H. L. Hix, author of First Fire, Then Birds: Obsessionals 1985–2010
“Kampa possesses a Byronic delight in and virtuosity with rhyme…. It's rather extraordinary that this is only his first book. It makes you joyful at his promise.”
The Hopkins Review
“You could say that the whole book is about teleology. It's about what is the order of things, what is the evidence the world gives us, and the answer is a Christian one; it’s also messy and funny. It comes in a particular flavor, which is the flavor of Stephen Kampa, which reminds us of other people but also is only like itself, the poet himself…. I love this book.”
Books & Culture
“Goodbye, plain style. Here is a poet of high style, who writes with the passion of Henry Vaughan and the wit of Lord Byron, the sheer virtuosity of James Merrill and Anthony Hecht and a lexicon to make W. H. Auden look up from his daily crosswords in Paradise. The range of tone and subject is breathtaking.”

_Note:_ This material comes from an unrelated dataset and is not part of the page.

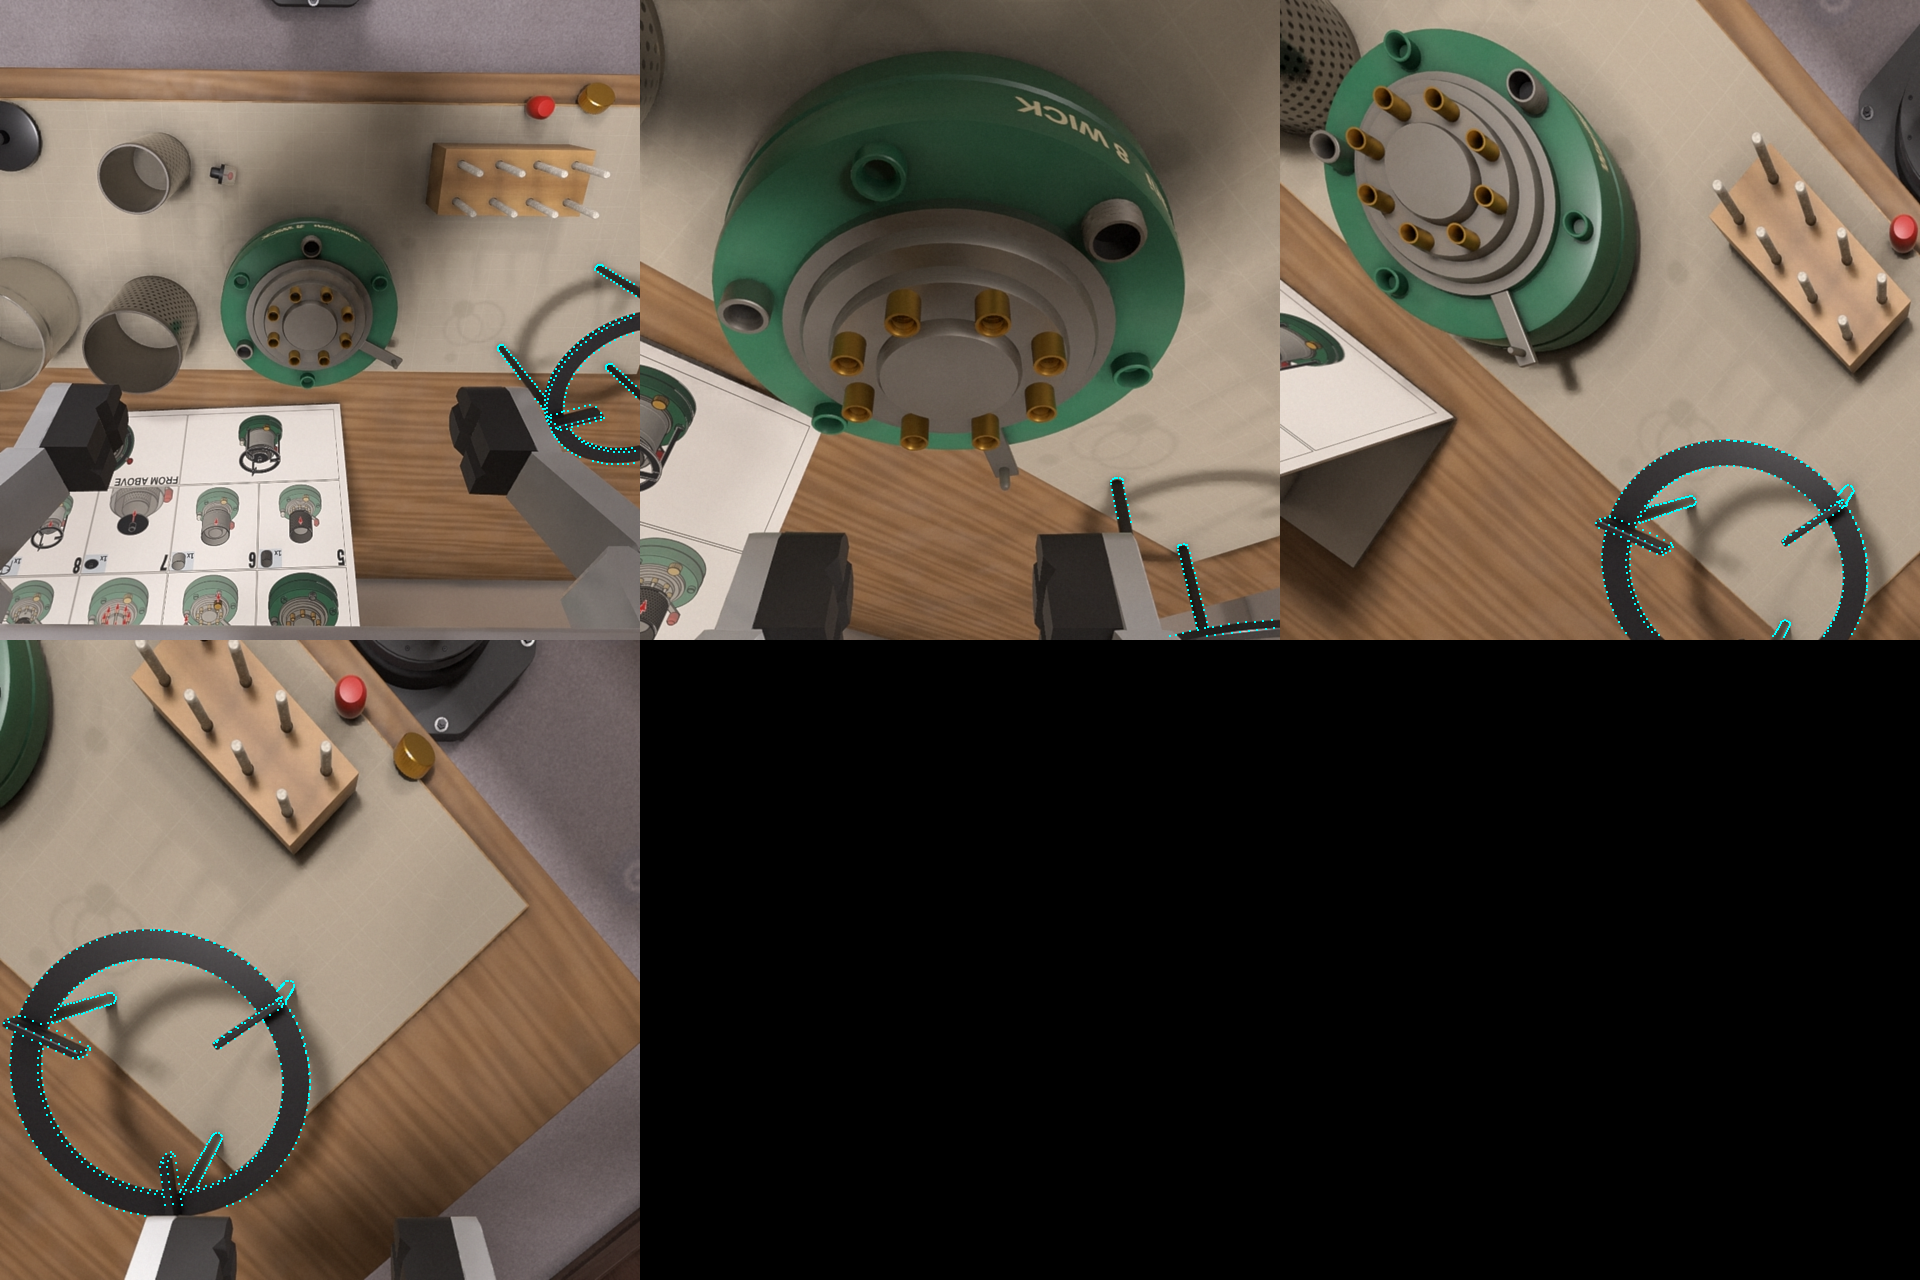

Mark Jarman, author of Bone Fires: New and Selected Poems
Stephen Kampa’s poems are witty and restless in their pursuit of an intelligent modern faith. They range from a four-line satire of office inspirational posters to a lengthy meditation on the silence of God. The poems also revel in the prosodic possibilities of English’s
high and low registers: a twenty–one line homage
to Lord Byron that turns on three rhymes (one of which is “eisegesis”); a sestina whose end words include “sentimental,” “Marseilles,” and “Martian;” sapphics on the death of Ray Charles; and intricately modulated stanzas on the 1931 Spanish–language movie version of Dracula.
Despite the metaphysical seriousness, there is always an undercurrent of stylistic levity — a panoply of puns, comic rhymes, and loving misquotations of canonical literature — that suggests comedy and tragedy are inextricably bound in human experience.
Stephen Kampa holds degrees from Carleton College and the Johns Hopkins University. His work has appeared in the Hopkins Review, Southwest Review, River Styx, Subtropics, and Smartish Pace. He currently lives in Daytona Beach, Florida, where he works as a musician. Cracks in the Invisible is his first book.